Chronologisch Thread 
  • From: "Dr. Alessandro Cavicchioli" <cavicchioli AT t-online.de>
  • To: ag-gesundheitswesen AT lists.piratenpartei.de
  • Subject: Re: [AG-Gesundheit] Die "Duale Vergütung" im Gesundheitswesen
  • Date: Thu, 24 May 2012 14:58:08 +0200
  • List-archive: <https://service.piratenpartei.de/pipermail/ag-gesundheitswesen>
  • List-id: AG Gesundheit <ag-gesundheitswesen.lists.piratenpartei.de>

momentmal!

das ist nicht ganz korrekt. Zunächst gibt es einen hausärztlichen Bereich mit vielen Pauschalen. Hier ist es ökonomisch sinnvoll, wenn der Pat. zwar öfter wiederkommt, aber erst im nächsten Quartal. Welcher Pat. würde denn bei so einem Hausarzt lange bleiben?

Im fachärztlichen Bereich gibt es in der Psychiatrie und Psychotherapie teilweise horrende Wartezeiten. Hier neigt man dazu, die Pat. so schnell und nachhaltig, wie möglich zu "heilen". In anderen fachärztlichen Bereichen bestehen z.T. auch längere Wartezeiten. Auch hier wäre es ökonomisch unsinng, einen Pat. längere Zeit zu behandeln, als nötig.

Weiterhin gibt es nicht nur ein EBM und eine GOÄ, sondern auch die 73b und 73c-Verträge. Hier ist die Vergütung, z.B. in BaWü beim AOK-Vertrag deutlich höher. In den Facharztverträge (Gastro, Kardio und Psychotherapie) sind auch sehr kurze Wartezeiten die Bedingung für eine Teilnahme.
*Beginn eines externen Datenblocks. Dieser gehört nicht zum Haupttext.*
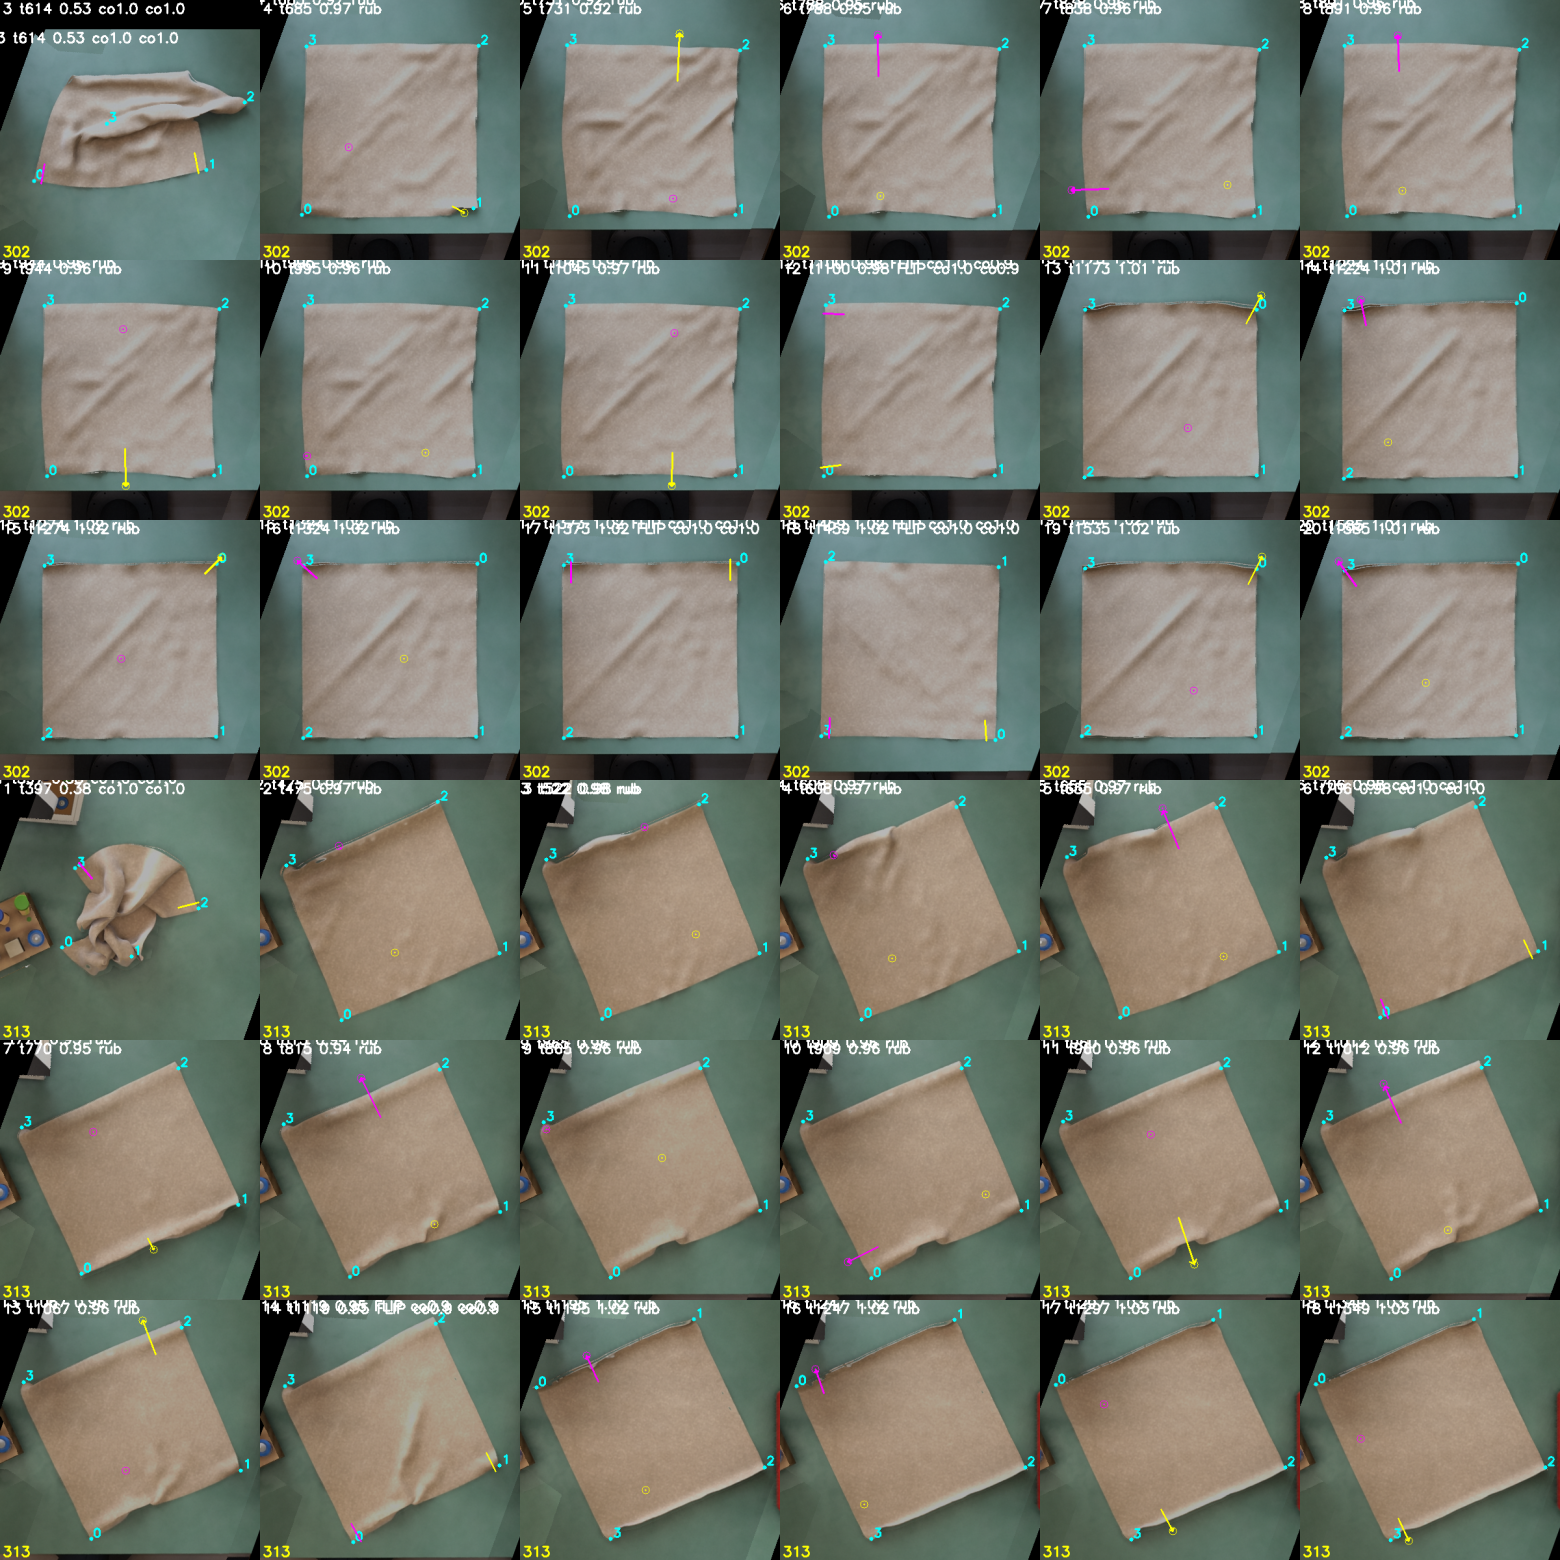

Dort ist die Honorierung z.B. in der Psychotherapie deutlich höher als beim EBM und der GOÄ. Die Bürokratie ist abgebaut und es gibt keine flottierenden Punktwerte, wie beim EBM.

Ich komme immer wieder auf den Punkt, dass es sehr mühsam ist, immer wieder das Gleiche zu schreiben und vermisse in der PP klare Ankerpunkte, was genau bisher konsentiert wurde. Eine nachträgliche Veränderung sollte natürlich auch möglich sein, nur irgenwann sollten wir auch zu Potte kommen. Deswegen sollte es einfacher sein (an den MODERATOR) an die bisherigen benchmarks zu kommen. Es ist mir bewußt, dass die Ergebnisse irgenwie irgendwo niedergeschrieben sind, nur nicht so übersichtlich....

Alessandro

Am 24.05.2012 11:41, schrieb syna:
Meier schrieb:
bernd.braegelmann schrieb:
... De facto wird der EBM als Gebührenordnung verwendet. Wenn ich das richtig verstanden habe, melden die KV Ärzte ihre Leistungen in EBM Punkten an die KV und die KV verteilt dann das für die Arzthonorare zur Verfügung stehende Geld anhand der gemeldeten Punkte auf die Ärzte.
...
Ja so ist es.

Die Krux im EBM System liegt darin, dass der Arzt wenn er keine Patienten hat, einfach nur Geld via Privatabrechnung verdienen kann.

Aus dieser Krux resultieren zwei Dinge:

- Erstens hat jeder Arzt bei Strafe seines Unterganges ein Interesse daran, sich mit jedem GKV - EBM Patienten einen Dauerlutscher zu bauen. D.h. er bestellt ihn einfach immer wieder, immer wieder, immer wieder. Nur so kann er via EBM abrechnen. Bleibt der Patient mal ein Quartal weg, kann er dies nicht.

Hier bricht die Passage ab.